Counting The Days
Larry Keigwin: Body and Soul podcast
Maguy Marin Umwelt
photo by Andrea Mohin for The New York TimesI just watched my life flash before my eyes. Well, many lives. In Maguy Marin’s Umwelt (at the Joyce Theater this week) dancers appear and disappear through a slatted set. We see them, for a few moments at a time, in the midst of performing mundane and sometimes unusual tasks. Nine performers move in and out of our awareness and we get glimpses of solitary and communal lives.
They move in unison while visually separated by vertical openings in the set. Three appear and take big bites out of apples. Two put on crowns. Four button shirts. A few scratch. They put on doctors' coats. Eat carrots. Carry trash. Wipe their noses. Pull their pants up. Hold a baby. Kiss. Fight. Carry a naked and lifeless body across their shoulders.
One spool of rope on the right side of the stage unwinds towards another spool on the left. It is a constant marker of time. Unceasing air from very high-powered fans blows on the dancers the entire time. The ongoing sound of the wind and the score is abrasive and driving.
As the 60 minute piece moves forward, I begin to notice patterns and relationships. The performers put on crowns, but also shower caps, sunbonnets, blue caps, and wigs. They eat apples, and big pieces of meat, cupcakes. They dress in doctors' coats, a drunkard’s housecoat, monks’ robes, sexy silk robes. A performer points a finger as if mad with the same phrasing as another pointing a flashlight or a gun. A woman jumps on a man, another woman is carried away.
Within the ceaseless and ongoing movement and imagery, I begin to find meaning. My eyes and mind search for things I have seen before and they search for differences.

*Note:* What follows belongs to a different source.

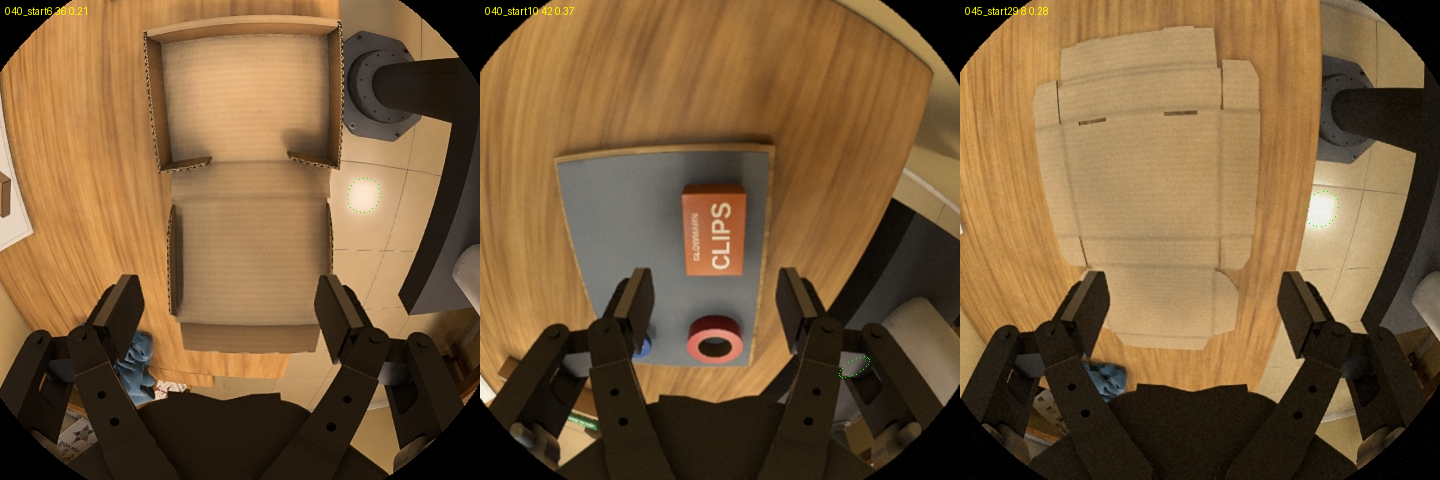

Each performer takes a moment to stand still at some point during the piece. When he or she does, everything stops. In those moments, my mind returns to the image of the monks’ robes. I think of the religious practitioner, philosopher, and artist, those necessary and slippery roles. Those roles in which standing still can find patterns and meaning, but also nothing.
Read Claudia La Rocco's review (with a mention of this blog's fave, Jerome Bel)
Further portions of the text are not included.